Celestica (TSX:CLS) is without doubt one of the top-performing shares on the S&P TSX Composite Index. The inventory is up about 242% 12 months to this point and has gained over 3,000% in three years, rising at a compound annual development fee (CAGR) of 214.3%.
This stable momentum in Celestica inventory stems from the worldwide growth in synthetic intelligence (AI) infrastructure spending. Celestica’s potential to design and ship personalized, high-performance {hardware} platform options (HPS) that meet the rigorous calls for of recent AI-driven environments positions it properly to capitalize on demand.
From engineering and manufacturing to superior provide chain and software program companies, Celestica gives end-to-end options that place it as a trusted companion for hyperscale cloud suppliers racing to construct next-generation knowledge centres.
This positioning is clearly mirrored within the firm’s monetary outcomes. Within the third quarter, income from Celestica’s Connectivity and Cloud Options (CCS) phase jumped to US$2.41 billion, a 43% enhance 12 months over 12 months. The CCS enterprise now accounts for roughly three-quarters of Celestica’s complete income, reflecting its key function within the firm’s development story.
Throughout the CCS phase, communications finish market revenues soared by 82%, far exceeding the corporate’s personal steerage of low-60% development. This spectacular enlargement was largely pushed by surging demand in knowledge centre networking, significantly for 800G change packages amongst its largest hyperscaler shoppers, complemented by continued energy in its optical product strains.
AI-supported demand to push Celestica inventory increased
Celestica’s development trajectory stays stable, with the continuing momentum throughout its communications finish market.

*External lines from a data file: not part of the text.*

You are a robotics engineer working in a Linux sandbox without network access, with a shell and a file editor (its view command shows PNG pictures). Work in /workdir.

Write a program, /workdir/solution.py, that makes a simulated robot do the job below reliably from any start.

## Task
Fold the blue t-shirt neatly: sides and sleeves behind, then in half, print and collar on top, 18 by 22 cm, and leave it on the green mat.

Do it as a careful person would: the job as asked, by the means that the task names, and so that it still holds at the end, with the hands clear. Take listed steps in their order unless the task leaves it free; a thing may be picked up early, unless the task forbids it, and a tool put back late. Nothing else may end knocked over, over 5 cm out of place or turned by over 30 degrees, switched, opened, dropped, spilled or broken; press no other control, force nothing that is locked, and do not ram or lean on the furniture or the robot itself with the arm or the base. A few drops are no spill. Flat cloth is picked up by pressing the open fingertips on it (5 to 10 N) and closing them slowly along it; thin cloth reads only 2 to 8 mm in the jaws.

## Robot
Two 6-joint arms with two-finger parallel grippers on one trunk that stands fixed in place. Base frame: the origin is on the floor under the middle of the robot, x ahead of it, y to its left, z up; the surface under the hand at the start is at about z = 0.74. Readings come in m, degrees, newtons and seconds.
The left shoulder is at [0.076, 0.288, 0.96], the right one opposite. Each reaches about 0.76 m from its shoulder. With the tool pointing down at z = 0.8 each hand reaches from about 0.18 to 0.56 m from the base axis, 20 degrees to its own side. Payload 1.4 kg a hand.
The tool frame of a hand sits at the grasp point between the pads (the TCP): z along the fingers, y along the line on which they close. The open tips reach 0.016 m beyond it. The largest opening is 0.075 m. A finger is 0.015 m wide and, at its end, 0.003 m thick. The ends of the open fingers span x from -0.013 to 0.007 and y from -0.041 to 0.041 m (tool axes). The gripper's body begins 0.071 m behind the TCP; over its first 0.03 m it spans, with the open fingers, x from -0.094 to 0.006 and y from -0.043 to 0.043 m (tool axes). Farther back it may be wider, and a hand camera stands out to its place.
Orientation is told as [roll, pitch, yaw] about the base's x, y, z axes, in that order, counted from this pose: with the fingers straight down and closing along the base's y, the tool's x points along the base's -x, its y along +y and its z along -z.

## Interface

Demand for its high-performance knowledge centre networking switches, particularly these tied to a number of 800G packages, continues to surge, supporting optimism for the quarters forward.
The enterprise phase is anticipated to return to development within the fourth quarter of 2025, with income more likely to climb by about 20% as Celestica ramps up manufacturing for a next-generation AI and machine studying compute program serving hyperscale clients.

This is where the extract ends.